A doctor who worked in Toulouse during the cholera epidemic of 1885 reported that Desprez was "the only official personage who had the courage at that time to cross the perilous threshold" of the lazaretto. He also reported being told several times that Desprez was the biological son of Emperor Napoleon, though "it was pretty generally agreed that he had not inherited the great intellectual gifts of his supposed father".

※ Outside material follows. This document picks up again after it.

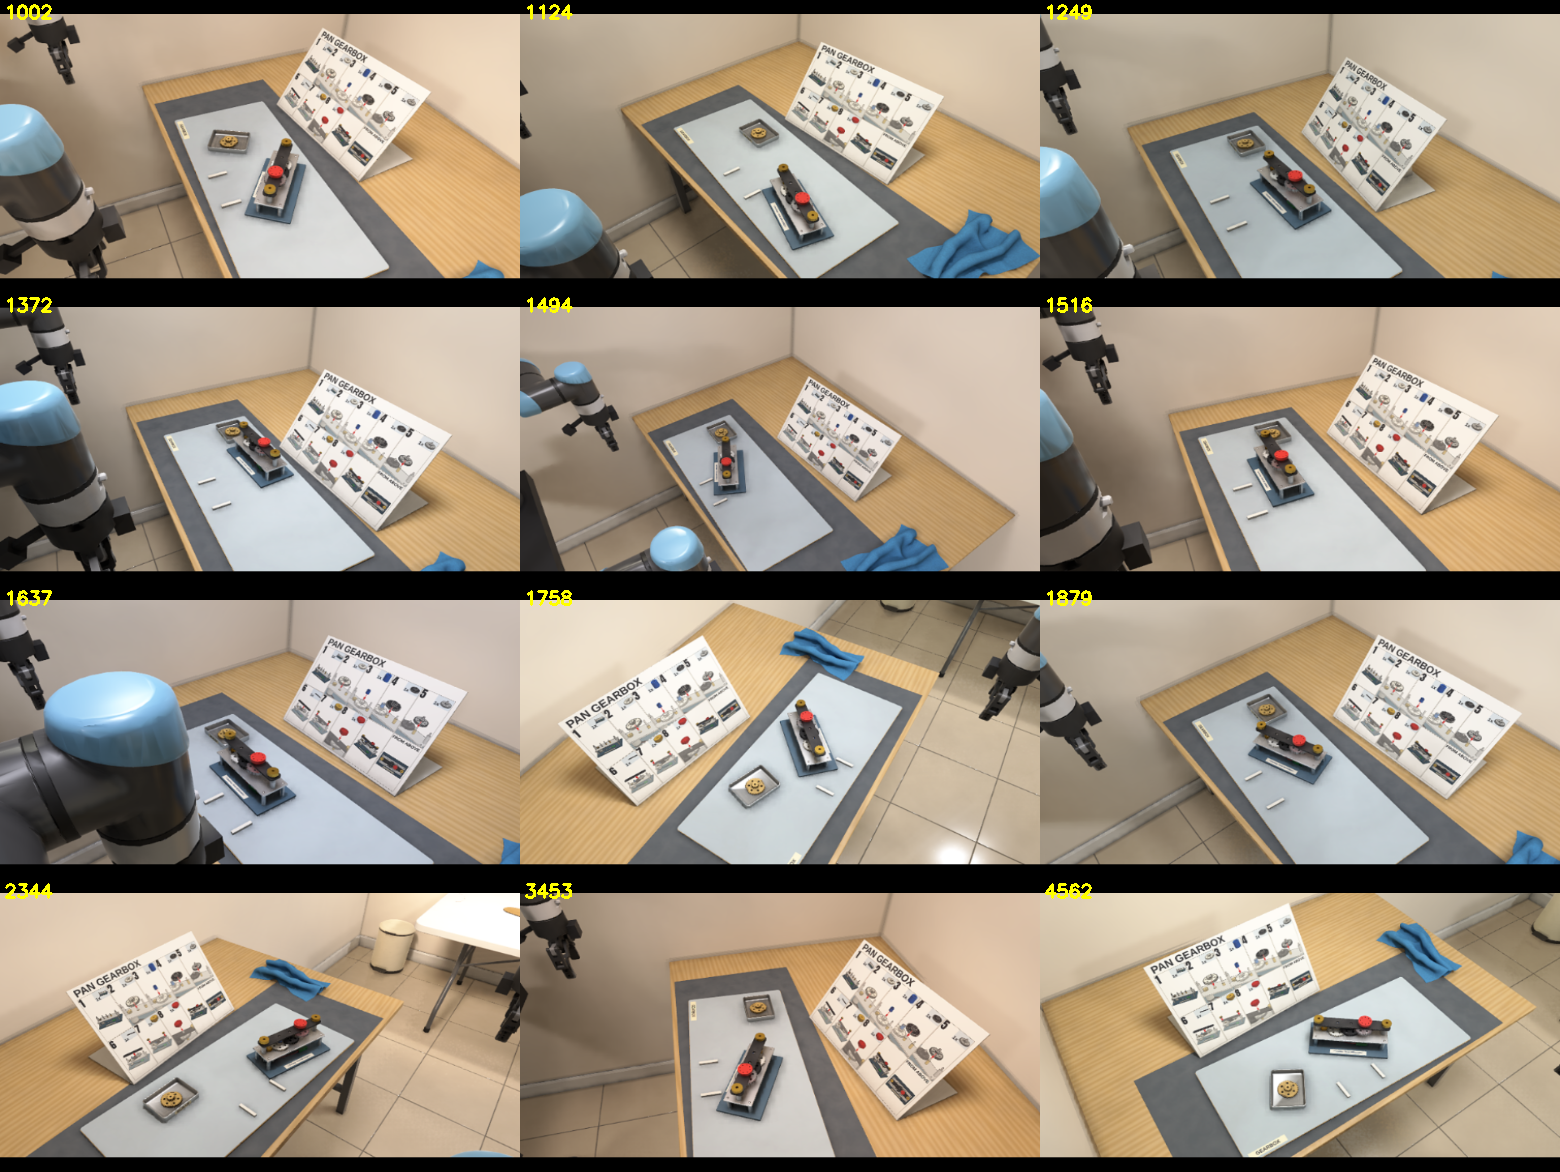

He died of heart disease on 21 January 1895 in Toulouse; (Note: The inscription on his tombstone expresses the date of his death using the Roman calends system as "XII KAL FEBRVARII", that is, the eleventh day before 1 February, which is 21 January. This report also errs in transcribing the year of his death as "MDCCCXCX" rather than "MDCCCXCV".) he was the oldest and longest-serving French bishop. His funeral monument in the chapel of Saint Germaine in the cathedral of Toulouse was dedicated on 13 November 1899.

==Honors==
In 1860, just after his arrival in Toulouse, he was assigned a chair, the same chair occupied by his predecessors since 1821, at the Académie des Jeux Floraux, an organization dedicated to preserving poetic expression according to established norms. (Note: The end of his tenure is unknown, but his chair was assigned to someone else in 1887. The speech Desprez gave on taking his seat on 9 April 1860 is reprinted in Lacointa, pp. 313–16.)

Desprez was made a knight of the Legion of Honor on 31 December 1854 and promoted to officer on 15 August 1868. At the time of his promotion he wrote in a private letter: "It would be better not to add any decoration to my robes." The instructions he left for his funeral declined the military honors associated with his officer's rank.